Indef Pastikan Dampak Corona Masih Jauh dari Krisis 1998
JAKARTA, iNews.id - Pandemi virus corona telah menginfeksi lebih dari 1 juta orang di seluruh dunia. Hal tersebut membuat ekonomi di berbagai negara mengalami guncangan, tak terkecuali Indonesia.
Banyak investor global yang panik dan berdampak ke aktivitas pasar dalam negeri dan sekitar Rp168 triliun dana asing mudik dari Indonesia. Banyak pihak yang khawatir ancaman resesi ekonomi saat ini akan mengulang krisis tahun 1998.

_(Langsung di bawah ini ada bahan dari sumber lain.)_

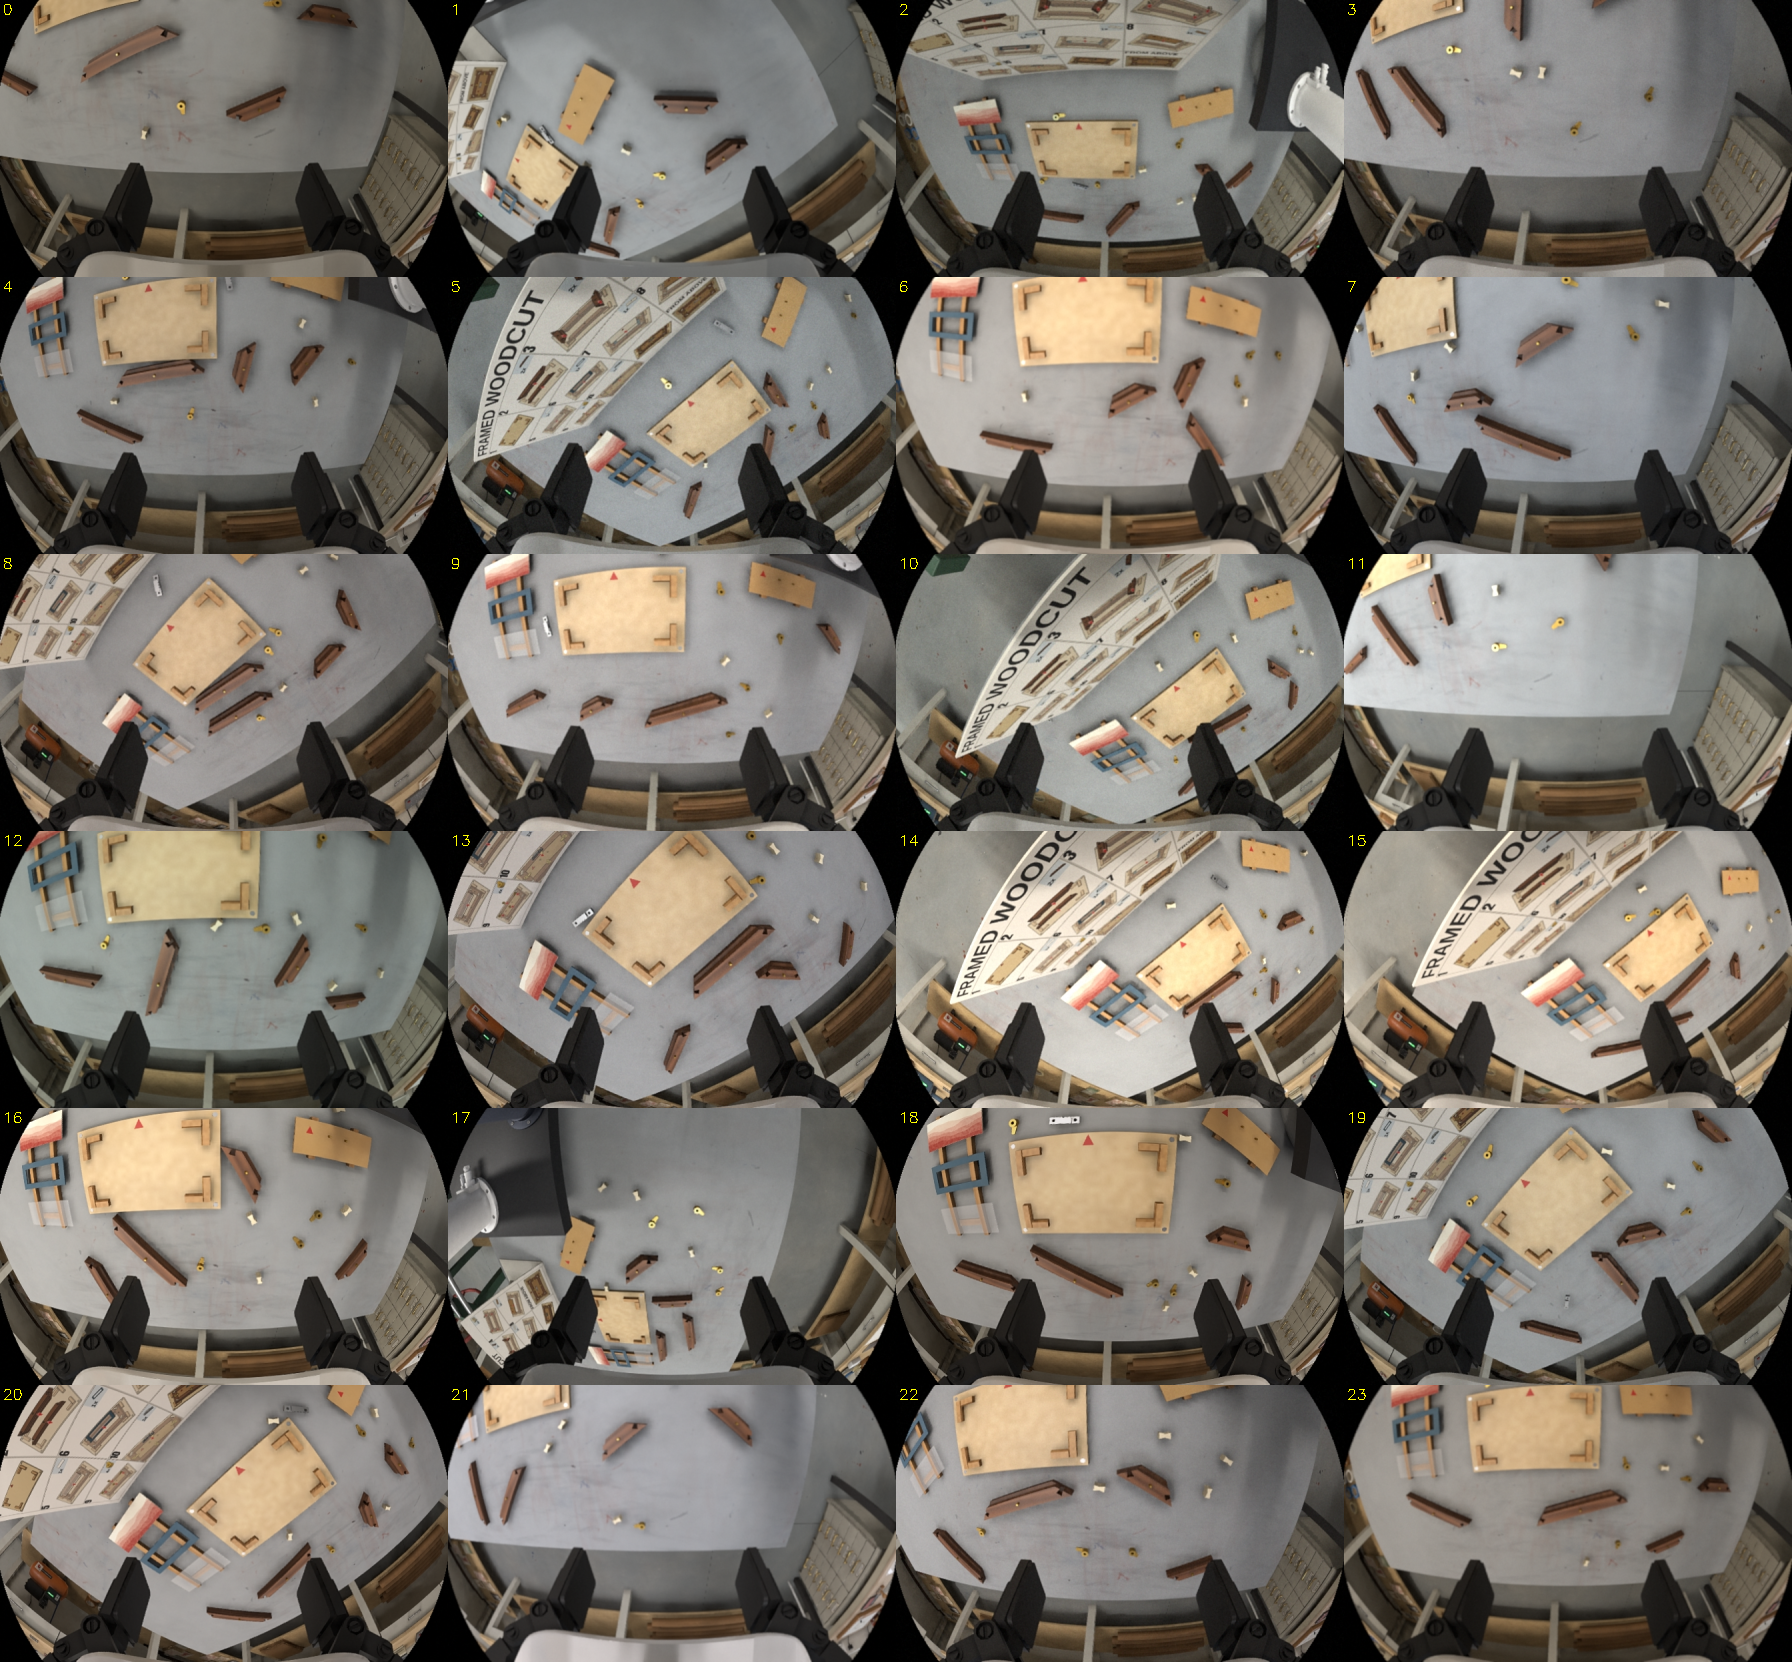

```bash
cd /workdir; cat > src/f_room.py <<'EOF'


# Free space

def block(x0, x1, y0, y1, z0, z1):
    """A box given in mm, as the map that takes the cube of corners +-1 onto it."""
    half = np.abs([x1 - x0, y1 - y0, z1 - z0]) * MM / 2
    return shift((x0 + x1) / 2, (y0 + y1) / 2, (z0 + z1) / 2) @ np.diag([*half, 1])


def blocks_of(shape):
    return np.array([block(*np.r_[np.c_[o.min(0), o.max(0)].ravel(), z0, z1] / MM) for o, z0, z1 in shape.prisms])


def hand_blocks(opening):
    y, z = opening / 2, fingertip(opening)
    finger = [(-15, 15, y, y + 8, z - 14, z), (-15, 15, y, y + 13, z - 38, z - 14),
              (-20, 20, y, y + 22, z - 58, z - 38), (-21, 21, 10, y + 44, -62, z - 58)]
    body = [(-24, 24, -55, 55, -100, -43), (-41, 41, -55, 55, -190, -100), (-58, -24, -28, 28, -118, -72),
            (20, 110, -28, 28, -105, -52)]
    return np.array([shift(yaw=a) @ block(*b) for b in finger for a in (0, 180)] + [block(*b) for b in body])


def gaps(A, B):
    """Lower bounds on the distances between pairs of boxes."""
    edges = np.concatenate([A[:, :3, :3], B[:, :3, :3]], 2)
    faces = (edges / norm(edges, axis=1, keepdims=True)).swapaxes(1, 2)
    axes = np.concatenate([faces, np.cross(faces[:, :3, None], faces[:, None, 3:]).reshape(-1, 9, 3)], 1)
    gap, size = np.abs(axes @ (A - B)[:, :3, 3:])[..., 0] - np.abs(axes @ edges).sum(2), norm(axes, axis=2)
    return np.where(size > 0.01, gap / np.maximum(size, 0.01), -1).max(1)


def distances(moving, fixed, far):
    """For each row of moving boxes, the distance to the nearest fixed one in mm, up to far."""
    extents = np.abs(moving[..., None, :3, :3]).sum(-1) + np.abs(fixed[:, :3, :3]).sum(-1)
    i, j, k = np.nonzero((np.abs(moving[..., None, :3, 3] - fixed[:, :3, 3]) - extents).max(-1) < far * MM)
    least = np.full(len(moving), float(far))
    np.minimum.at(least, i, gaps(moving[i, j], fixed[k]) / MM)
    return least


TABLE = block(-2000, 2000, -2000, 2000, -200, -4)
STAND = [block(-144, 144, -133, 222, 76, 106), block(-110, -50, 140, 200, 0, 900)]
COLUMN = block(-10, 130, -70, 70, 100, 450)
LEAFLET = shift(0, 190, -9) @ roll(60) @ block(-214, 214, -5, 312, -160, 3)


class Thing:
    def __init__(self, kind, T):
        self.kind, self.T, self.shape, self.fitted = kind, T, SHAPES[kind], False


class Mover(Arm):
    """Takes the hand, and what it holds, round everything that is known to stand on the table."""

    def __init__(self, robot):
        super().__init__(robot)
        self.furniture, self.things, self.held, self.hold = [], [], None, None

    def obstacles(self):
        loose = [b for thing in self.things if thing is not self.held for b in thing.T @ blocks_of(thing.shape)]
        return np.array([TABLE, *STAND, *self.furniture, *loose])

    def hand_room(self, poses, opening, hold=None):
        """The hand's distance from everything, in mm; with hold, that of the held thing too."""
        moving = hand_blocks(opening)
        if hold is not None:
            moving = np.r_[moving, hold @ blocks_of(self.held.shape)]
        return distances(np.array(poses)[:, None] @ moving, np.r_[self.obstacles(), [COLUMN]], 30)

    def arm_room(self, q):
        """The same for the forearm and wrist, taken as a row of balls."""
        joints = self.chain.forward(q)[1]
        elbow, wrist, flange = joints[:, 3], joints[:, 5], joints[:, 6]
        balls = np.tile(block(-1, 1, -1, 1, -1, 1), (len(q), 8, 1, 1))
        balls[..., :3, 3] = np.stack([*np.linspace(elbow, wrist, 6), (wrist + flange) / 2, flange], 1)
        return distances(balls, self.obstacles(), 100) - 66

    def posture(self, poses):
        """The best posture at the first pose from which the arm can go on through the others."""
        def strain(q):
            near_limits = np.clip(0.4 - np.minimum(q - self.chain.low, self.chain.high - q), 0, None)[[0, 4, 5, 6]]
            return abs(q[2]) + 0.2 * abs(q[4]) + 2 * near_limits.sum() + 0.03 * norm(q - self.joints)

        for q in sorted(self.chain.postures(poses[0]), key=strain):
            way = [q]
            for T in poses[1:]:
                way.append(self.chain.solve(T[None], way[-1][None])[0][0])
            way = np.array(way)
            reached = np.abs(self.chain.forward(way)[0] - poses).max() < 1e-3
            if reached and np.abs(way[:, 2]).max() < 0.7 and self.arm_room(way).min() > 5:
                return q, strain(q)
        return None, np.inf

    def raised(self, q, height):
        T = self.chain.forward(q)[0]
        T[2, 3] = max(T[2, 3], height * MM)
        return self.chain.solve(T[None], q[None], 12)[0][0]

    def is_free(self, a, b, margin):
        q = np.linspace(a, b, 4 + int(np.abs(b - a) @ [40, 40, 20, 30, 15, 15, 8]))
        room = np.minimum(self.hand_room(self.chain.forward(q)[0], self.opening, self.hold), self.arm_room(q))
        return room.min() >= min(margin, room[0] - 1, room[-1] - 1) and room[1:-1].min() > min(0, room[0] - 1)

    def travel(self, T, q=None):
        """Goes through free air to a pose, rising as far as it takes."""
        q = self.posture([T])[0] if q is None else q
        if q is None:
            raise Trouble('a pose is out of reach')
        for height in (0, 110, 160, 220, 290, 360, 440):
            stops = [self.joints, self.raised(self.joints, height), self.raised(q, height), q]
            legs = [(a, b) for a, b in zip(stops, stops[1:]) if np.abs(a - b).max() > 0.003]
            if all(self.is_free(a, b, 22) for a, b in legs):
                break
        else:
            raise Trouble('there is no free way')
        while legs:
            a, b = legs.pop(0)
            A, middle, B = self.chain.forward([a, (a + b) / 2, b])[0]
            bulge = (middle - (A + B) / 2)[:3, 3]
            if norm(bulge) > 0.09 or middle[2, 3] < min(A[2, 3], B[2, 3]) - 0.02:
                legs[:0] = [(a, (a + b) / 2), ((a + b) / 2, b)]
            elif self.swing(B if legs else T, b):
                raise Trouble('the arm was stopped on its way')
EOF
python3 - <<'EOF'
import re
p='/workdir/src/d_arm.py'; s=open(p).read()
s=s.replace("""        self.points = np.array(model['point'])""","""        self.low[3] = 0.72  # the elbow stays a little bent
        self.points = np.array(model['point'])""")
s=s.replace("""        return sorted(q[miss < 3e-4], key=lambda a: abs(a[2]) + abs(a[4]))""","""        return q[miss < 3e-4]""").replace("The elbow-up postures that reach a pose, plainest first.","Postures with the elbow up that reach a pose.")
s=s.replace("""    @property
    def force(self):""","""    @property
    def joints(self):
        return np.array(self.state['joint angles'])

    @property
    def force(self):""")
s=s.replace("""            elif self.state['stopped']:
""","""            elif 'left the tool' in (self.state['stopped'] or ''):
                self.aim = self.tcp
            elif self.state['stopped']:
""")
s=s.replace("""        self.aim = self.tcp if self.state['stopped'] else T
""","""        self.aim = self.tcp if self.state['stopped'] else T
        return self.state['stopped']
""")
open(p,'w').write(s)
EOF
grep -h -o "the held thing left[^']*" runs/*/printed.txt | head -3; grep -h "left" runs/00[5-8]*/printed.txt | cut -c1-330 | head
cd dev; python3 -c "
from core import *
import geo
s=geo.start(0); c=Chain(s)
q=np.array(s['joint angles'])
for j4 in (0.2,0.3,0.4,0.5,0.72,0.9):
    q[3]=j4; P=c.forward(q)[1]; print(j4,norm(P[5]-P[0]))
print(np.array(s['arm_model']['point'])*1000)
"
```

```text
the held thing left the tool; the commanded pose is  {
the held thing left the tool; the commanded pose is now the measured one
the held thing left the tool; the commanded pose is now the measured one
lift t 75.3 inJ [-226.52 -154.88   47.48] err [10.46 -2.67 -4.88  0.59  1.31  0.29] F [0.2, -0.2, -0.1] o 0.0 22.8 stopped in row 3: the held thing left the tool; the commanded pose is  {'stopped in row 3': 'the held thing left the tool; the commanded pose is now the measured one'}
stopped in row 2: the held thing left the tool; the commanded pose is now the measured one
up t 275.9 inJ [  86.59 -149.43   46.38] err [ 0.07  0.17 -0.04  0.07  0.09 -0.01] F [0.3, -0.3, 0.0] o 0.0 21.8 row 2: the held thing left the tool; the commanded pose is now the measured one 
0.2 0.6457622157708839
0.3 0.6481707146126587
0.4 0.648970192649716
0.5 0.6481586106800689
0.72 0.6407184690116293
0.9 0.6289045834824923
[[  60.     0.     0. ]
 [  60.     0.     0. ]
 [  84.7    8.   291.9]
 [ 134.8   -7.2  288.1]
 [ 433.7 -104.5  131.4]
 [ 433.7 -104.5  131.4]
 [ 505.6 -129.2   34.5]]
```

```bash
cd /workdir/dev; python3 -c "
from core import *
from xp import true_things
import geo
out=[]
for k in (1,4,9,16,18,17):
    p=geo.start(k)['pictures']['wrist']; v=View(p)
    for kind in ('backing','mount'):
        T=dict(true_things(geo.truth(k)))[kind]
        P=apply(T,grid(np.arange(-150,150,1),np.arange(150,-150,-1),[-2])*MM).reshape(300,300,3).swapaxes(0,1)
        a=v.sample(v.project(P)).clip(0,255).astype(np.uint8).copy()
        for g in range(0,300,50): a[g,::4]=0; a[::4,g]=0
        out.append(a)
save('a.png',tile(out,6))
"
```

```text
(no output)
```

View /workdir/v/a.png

Ekonom dari Institute for Development of Economics and Finance (Indef) Abra Talattov menjamin dampak virus corona belum membawa Indonesia ke krisis seperti pada 1998. Saat ini, nilai tukar rupiah terhadap dolar Amerika Serikat (AS) melemah hingga 17,8 persen, masih jauh dengan krisis tahun 1998.
Saat itu, nilai tukar rupiah mengalami depresiasi hingga 120 persen. Selain itu, Indonesia dinilai masih memiliki cadangan devisa Rp130 triliun, setara dengan kemampuan impor selama 7,7 bulan, di mana standar aman internasional adalah tiga bulan impor.
“Tapi hal ini bukan berarti pemerintah harus tenang, karena ekonomi kita mengarah ke kelumpuhan. Kalau sekarang ekonomi lumpuh orang-orang tidak bisa keluar rumah, berbeda denggan dulu orang masih bisa beraktivitas,” ujar Abra dalam diskusi publik via daring Sabtu, (4/4/2020).
Komite Stabilitas Sektor Keuangan (KSSK) memperkirakan pertumbuhan ekonomi tahun ini turun menjadi 2,3 persen dan dalam kondisi sangat berat bisa minus 0,4 persen. Sementara nilai tukar rupiah bisa mencapai Rp17.500 per Ddolar AS dan skenario sangat berat Rp20.000 per dolar AS.
Untuk menekan dampak ekonomi dari penyebaran virus corona Presiden Joko Widodo (Jokowi) mengeluarkan Peraturan Pemerintah Pengganti Undang-undang (Perpu) Nomor 1 Tahun 2020 tentang Keuangan Negara dan Stabilitas Sistem Keuangan untuk Penanganan Pandemi COVID-19.
Melalui Perpu Nomor 1 Tahun 2020 tersebut, pemerintah mengalokasikan Rp150 triliun untuk pemulihan sektor keuangan nasional. Abra menilai situasi ini jauh berbeda dengan krisis tahun 1998, di mana pada saat itu anjloknya ratusan perusahaan, diikuti dengan kesulitan perbankan untuk menyediakan likuiditas ke nasabah sehingga menyebabkan masyarakat beramai-ramai menarik uang dari bank. Sedangkan pada saat itu cadangan devisa yang dimiliki pemerintahan periode itu hanya belasan triliun.
“Karena pemerintah menganggap situasi sekarang extraordinary situation, maka perlu extraordinary regulation juga,” ujar Abra.
Untuk itu, Abra meminta pemerintah agar bertindak cepat dalam menyusun petunjuk teknis turunan pelaksanaan Perppu tersebut.